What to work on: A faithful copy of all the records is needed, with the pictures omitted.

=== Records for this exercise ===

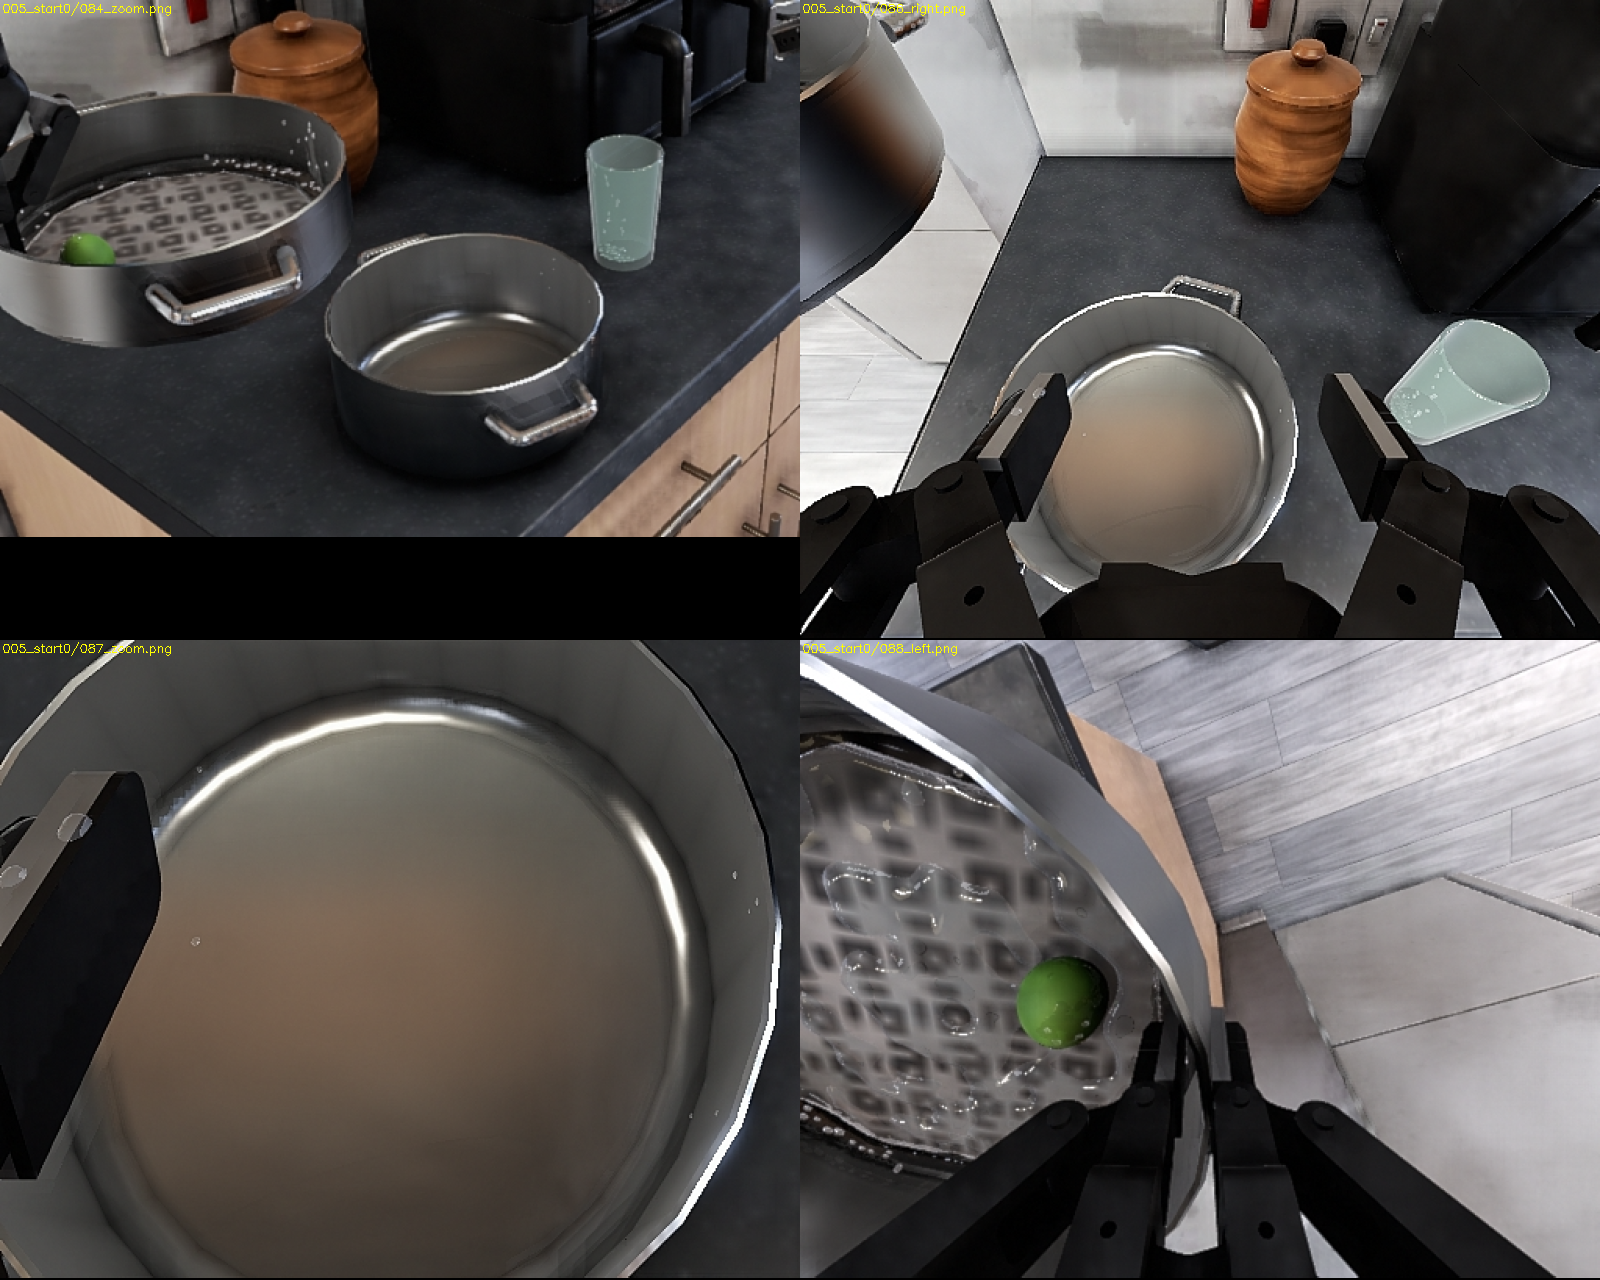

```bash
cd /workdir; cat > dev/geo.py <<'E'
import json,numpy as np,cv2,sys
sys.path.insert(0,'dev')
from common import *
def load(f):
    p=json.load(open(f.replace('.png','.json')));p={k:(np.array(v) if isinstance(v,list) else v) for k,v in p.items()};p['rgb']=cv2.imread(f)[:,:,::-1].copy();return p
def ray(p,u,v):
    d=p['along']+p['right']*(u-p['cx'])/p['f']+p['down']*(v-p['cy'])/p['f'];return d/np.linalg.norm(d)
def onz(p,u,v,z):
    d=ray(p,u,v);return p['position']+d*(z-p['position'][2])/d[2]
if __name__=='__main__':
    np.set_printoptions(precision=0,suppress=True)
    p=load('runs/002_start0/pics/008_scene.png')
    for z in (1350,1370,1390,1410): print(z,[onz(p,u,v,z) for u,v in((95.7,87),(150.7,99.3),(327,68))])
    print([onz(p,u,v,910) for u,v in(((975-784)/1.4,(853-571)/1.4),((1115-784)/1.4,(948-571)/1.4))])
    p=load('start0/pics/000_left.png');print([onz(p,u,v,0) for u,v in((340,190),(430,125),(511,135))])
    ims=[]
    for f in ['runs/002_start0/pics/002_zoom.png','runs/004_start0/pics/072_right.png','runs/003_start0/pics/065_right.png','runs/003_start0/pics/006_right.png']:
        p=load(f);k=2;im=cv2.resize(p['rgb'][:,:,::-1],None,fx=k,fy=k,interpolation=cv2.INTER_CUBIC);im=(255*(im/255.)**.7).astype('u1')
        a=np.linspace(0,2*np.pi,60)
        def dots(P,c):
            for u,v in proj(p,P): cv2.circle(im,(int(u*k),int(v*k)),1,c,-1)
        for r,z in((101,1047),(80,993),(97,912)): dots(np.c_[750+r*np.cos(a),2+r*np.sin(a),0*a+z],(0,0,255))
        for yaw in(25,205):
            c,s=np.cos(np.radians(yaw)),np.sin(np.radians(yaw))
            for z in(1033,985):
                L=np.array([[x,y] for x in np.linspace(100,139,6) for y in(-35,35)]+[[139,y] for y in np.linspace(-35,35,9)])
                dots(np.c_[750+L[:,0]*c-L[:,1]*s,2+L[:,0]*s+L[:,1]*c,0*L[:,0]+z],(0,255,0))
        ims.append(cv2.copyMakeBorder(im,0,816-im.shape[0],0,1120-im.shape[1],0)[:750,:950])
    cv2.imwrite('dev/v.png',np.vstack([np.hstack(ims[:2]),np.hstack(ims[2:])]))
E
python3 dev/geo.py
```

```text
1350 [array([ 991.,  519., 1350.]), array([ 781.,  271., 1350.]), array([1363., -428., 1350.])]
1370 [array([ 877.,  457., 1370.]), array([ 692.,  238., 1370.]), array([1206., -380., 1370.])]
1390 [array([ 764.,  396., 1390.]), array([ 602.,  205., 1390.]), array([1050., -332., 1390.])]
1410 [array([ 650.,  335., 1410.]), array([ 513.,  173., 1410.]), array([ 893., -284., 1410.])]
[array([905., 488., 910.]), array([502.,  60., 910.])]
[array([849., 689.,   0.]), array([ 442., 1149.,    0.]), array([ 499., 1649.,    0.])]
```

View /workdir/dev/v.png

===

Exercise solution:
```bash
cd /workdir; cat > dev/geo.py <<'E'
import json,numpy as np,cv2,sys
sys.path.insert(0,'dev')
from common import *
def load(f):
    p=json.load(open(f.replace('.png','.json')));p={k:(np.array(v) if isinstance(v,list) else v) for k,v in p.items()};p['rgb']=cv2.imread(f)[:,:,::-1].copy();return p
def ray(p,u,v):
    d=p['along']+p['right']*(u-p['cx'])/p['f']+p['down']*(v-p['cy'])/p['f'];return d/np.linalg.norm(d)
def onz(p,u,v,z):
    d=ray(p,u,v);return p['position']+d*(z-p['position'][2])/d[2]
if __name__=='__main__':
    np.set_printoptions(precision=0,suppress=True)
    p=load('runs/002_start0/pics/008_scene.png')
    for z in (1350,1370,1390,1410): print(z,[onz(p,u,v,z) for u,v in((95.7,87),(150.7,99.3),(327,68))])
    print([onz(p,u,v,910) for u,v in(((975-784)/1.4,(853-571)/1.4),((1115-784)/1.4,(948-571)/1.4))])
    p=load('start0/pics/000_left.png');print([onz(p,u,v,0) for u,v in((340,190),(430,125),(511,135))])
    ims=[]
    for f in ['runs/002_start0/pics/002_zoom.png','runs/004_start0/pics/072_right.png','runs/003_start0/pics/065_right.png','runs/003_start0/pics/006_right.png']:
        p=load(f);k=2;im=cv2.resize(p['rgb'][:,:,::-1],None,fx=k,fy=k,interpolation=cv2.INTER_CUBIC);im=(255*(im/255.)**.7).astype('u1')
        a=np.linspace(0,2*np.pi,60)
        def dots(P,c):
            for u,v in proj(p,P): cv2.circle(im,(int(u*k),int(v*k)),1,c,-1)
        for r,z in((101,1047),(80,993),(97,912)): dots(np.c_[750+r*np.cos(a),2+r*np.sin(a),0*a+z],(0,0,255))
        for yaw in(25,205):
            c,s=np.cos(np.radians(yaw)),np.sin(np.radians(yaw))
            for z in(1033,985):
                L=np.array([[x,y] for x in np.linspace(100,139,6) for y in(-35,35)]+[[139,y] for y in np.linspace(-35,35,9)])
                dots(np.c_[750+L[:,0]*c-L[:,1]*s,2+L[:,0]*s+L[:,1]*c,0*L[:,0]+z],(0,255,0))
        ims.append(cv2.copyMakeBorder(im,0,816-im.shape[0],0,1120-im.shape[1],0)[:750,:950])
    cv2.imwrite('dev/v.png',np.vstack([np.hstack(ims[:2]),np.hstack(ims[2:])]))
E
python3 dev/geo.py
```

```text
1350 [array([ 991.,  519., 1350.]), array([ 781.,  271., 1350.]), array([1363., -428., 1350.])]
1370 [array([ 877.,  457., 1370.]), array([ 692.,  238., 1370.]), array([1206., -380., 1370.])]
1390 [array([ 764.,  396., 1390.]), array([ 602.,  205., 1390.]), array([1050., -332., 1390.])]
1410 [array([ 650.,  335., 1410.]), array([ 513.,  173., 1410.]), array([ 893., -284., 1410.])]
[array([905., 488., 910.]), array([502.,  60., 910.])]
[array([849., 689.,   0.]), array([ 442., 1149.,    0.]), array([ 499., 1649.,    0.])]
```

View /workdir/dev/v.png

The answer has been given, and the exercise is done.